Lois utiles · 2026-02-09
Arrêter de tout faire : la loi des 20 % qui changent vraiment la donne
La loi de Pareto n’est pas une invitation à en faire moins, mais à choisir où mettre son énergie. Quand tout est prioritaire, plus rien ne l’est.

La fausse bonne idée de « tout bien faire »
Sur le terrain, Karim ne manque ni d’envie ni de compétences. Le problème est ailleurs : tout semble important. Chaque tâche a une bonne raison d’exister, chaque demande paraît légitime. Les journées se remplissent, l’énergie se disperse, et la sensation d’avancer vraiment s’effrite.

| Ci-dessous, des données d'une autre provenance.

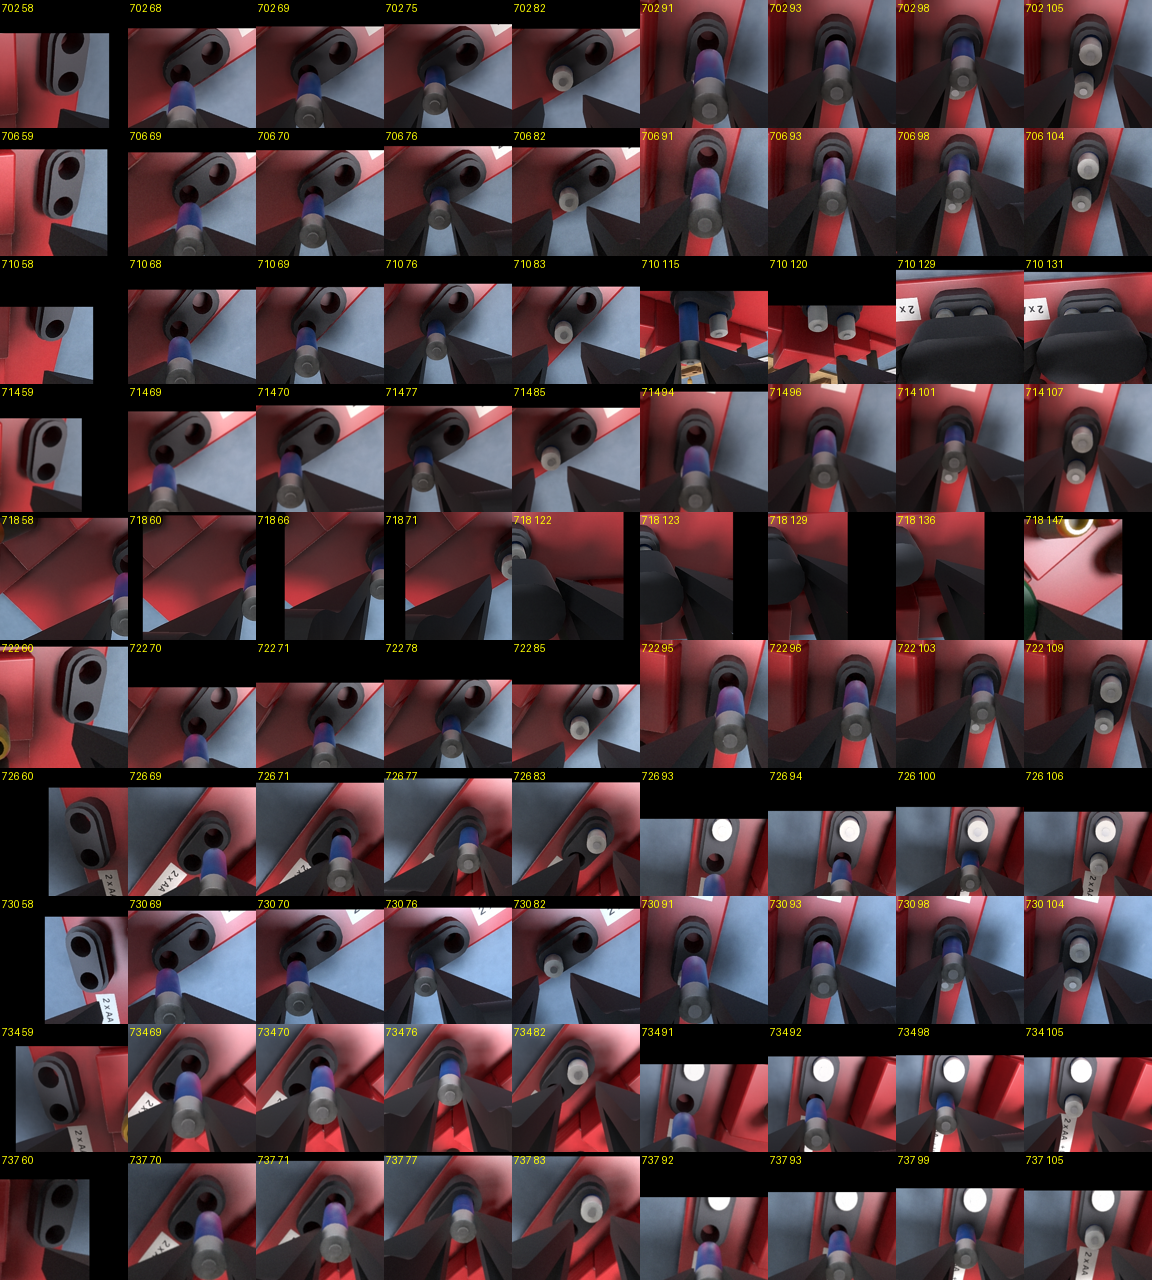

C’est souvent à ce moment-là que la loi de Pareto est invoquée, puis mal utilisée — comme un slogan, comme une excuse pour bâcler, alors qu’elle dit l’inverse.
Ce que dit vraiment la loi de Pareto
La loi des 80/20 ne signifie pas que 80 % de ton travail ne sert à rien. Elle dit que, dans un système donné, une minorité d’actions produit l’essentiel de la valeur, et que ne pas les identifier est un choix — souvent coûteux.
Sur le terrain, cela veut dire une chose simple : toutes les actions ne méritent pas le même niveau d’attention, de soin et de protection dans l’agenda.
Pourquoi on résiste à l’appliquer
Appliquer Pareto oblige à renoncer. Pas à faire moins, mais à accepter que certaines actions restent secondaires, voire imparfaites. Beaucoup de professionnels confondent priorité et légitimité : une action peut être légitime sans être prioritaire maintenant.
C’est là que la tension apparaît : choisir, c’est accepter de décevoir — parfois soi-même, parfois les autres.
Une seule action concrète pour l’appliquer
Karim commence simplement. Il liste tout ce qu’il fait sur une semaine, puis il entoure les actions qui produisent un effet visible : décision prise, problème débloqué, résultat mesurable.
Il n’en ressort jamais beaucoup — souvent deux ou trois. Ces actions deviennent non négociables : il bloque du temps pour elles, protège leur qualité, et accepte que le reste s’ajuste autour. Pas d’outil compliqué, juste un choix assumé.
Un exemple très concret
Sur son site, Karim observe que deux pages et trois articles concentrent l’essentiel du trafic, des retours et des échanges. Le reste est utile, mais marginal à court terme. Plutôt que d’ajouter sans cesse du nouveau, il décide d’optimiser d’abord ces points-là : clarté, structure, profondeur. Moins de dispersion, plus d’impact, une trajectoire plus lisible.
Choisir, c’est déjà piloter
La loi de Pareto n’est pas une technique de productivité, c’est une posture de pilotage. Elle oblige à regarder la réalité en face : ton temps est fini, ton énergie aussi. Ce que tu choisis de renforcer dit plus sur ton rôle que ce que tu empiles.
Si tu n’avais le droit de protéger que deux actions cette semaine, tu saurais probablement déjà lesquelles. C’est celles-là qu’il faut mettre à l’abri en premier.